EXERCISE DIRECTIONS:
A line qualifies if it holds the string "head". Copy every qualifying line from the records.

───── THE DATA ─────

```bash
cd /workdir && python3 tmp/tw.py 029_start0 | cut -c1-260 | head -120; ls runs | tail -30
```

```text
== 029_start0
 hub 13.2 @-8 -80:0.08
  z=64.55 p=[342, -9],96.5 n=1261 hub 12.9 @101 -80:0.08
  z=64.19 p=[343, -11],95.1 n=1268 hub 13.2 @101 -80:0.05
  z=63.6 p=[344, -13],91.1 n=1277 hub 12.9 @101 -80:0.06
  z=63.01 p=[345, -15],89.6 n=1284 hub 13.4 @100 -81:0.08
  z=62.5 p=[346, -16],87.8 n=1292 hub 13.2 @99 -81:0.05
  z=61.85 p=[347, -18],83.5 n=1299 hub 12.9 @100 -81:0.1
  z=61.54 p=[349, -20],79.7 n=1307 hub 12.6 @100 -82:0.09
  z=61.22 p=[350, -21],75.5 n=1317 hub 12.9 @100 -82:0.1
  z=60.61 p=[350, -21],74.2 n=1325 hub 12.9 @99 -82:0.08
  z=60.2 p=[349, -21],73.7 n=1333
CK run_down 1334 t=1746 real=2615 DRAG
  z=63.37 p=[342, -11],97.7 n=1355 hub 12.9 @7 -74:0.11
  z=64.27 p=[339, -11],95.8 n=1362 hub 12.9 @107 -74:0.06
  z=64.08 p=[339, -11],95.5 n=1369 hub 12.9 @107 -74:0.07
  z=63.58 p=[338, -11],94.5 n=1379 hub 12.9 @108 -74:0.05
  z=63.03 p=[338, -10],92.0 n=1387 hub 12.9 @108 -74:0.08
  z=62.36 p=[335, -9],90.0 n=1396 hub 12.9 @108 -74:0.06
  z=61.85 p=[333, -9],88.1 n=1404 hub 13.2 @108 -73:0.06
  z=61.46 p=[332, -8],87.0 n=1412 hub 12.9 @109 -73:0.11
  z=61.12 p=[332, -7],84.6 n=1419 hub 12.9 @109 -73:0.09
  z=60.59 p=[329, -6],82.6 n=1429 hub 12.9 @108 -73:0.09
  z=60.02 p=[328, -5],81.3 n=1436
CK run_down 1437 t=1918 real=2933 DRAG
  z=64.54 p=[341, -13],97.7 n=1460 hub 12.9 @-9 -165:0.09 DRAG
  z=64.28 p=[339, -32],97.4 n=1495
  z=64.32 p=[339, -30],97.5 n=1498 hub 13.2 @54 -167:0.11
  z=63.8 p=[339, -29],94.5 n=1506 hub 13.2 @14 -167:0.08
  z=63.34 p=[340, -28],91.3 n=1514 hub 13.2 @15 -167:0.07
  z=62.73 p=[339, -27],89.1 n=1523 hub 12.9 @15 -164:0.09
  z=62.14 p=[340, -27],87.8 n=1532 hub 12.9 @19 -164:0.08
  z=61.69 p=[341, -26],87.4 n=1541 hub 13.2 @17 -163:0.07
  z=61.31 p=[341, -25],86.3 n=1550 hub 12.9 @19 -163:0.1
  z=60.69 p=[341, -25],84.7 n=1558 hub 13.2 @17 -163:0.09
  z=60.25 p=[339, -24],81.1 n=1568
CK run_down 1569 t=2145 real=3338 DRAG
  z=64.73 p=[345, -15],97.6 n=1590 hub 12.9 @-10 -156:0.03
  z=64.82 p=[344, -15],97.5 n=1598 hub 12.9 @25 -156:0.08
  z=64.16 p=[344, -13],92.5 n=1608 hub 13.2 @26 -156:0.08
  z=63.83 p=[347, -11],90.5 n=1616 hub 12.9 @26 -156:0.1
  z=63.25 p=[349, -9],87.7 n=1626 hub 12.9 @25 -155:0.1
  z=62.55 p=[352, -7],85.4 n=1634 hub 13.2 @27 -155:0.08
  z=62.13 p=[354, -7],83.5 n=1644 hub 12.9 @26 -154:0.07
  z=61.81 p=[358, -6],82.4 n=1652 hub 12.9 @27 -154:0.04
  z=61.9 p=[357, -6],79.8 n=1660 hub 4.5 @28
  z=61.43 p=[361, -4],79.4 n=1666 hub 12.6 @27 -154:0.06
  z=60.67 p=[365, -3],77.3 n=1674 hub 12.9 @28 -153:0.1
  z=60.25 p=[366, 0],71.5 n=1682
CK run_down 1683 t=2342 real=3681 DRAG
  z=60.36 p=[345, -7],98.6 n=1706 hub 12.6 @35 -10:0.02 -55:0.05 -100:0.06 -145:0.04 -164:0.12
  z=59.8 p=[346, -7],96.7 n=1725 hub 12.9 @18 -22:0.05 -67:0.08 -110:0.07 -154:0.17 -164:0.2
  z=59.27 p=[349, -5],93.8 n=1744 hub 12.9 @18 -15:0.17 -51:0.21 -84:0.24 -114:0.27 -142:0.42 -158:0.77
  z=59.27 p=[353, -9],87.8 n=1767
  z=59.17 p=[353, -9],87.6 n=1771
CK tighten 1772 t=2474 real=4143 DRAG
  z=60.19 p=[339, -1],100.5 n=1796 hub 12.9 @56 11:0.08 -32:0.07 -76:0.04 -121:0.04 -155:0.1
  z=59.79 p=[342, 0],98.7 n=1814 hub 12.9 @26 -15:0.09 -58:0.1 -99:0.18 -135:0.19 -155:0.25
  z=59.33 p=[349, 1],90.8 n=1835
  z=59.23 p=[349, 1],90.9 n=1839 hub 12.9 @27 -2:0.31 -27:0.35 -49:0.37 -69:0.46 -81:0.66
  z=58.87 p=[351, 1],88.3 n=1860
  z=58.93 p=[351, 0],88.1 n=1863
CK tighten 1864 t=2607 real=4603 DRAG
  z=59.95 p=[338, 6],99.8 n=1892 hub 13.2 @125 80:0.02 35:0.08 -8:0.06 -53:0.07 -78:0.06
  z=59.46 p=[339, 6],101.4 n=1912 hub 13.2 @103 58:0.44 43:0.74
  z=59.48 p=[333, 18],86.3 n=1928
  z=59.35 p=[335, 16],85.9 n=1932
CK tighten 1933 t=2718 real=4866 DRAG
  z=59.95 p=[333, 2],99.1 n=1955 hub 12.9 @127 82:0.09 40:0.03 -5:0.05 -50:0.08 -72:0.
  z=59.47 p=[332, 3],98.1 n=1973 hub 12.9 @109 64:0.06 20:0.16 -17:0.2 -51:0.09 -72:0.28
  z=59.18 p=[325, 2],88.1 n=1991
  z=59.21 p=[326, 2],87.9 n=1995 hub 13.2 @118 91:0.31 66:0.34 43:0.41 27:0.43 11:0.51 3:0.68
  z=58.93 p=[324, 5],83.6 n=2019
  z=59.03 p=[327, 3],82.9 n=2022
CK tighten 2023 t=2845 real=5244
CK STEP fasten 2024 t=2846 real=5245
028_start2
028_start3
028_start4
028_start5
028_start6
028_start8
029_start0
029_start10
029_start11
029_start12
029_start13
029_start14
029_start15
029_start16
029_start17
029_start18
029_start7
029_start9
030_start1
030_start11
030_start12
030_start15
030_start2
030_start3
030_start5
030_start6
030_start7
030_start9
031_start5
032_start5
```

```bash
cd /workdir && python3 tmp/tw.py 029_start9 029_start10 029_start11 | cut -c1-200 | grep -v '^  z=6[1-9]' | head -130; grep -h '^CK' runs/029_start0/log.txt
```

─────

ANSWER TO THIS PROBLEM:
cd /workdir && python3 tmp/tw.py 029_start0 | cut -c1-260 | head -120; ls runs | tail -30
cd /workdir && python3 tmp/tw.py 029_start9 029_start10 029_start11 | cut -c1-200 | grep -v '^  z=6[1-9]' | head -130; grep -h '^CK' runs/029_start0/log.txt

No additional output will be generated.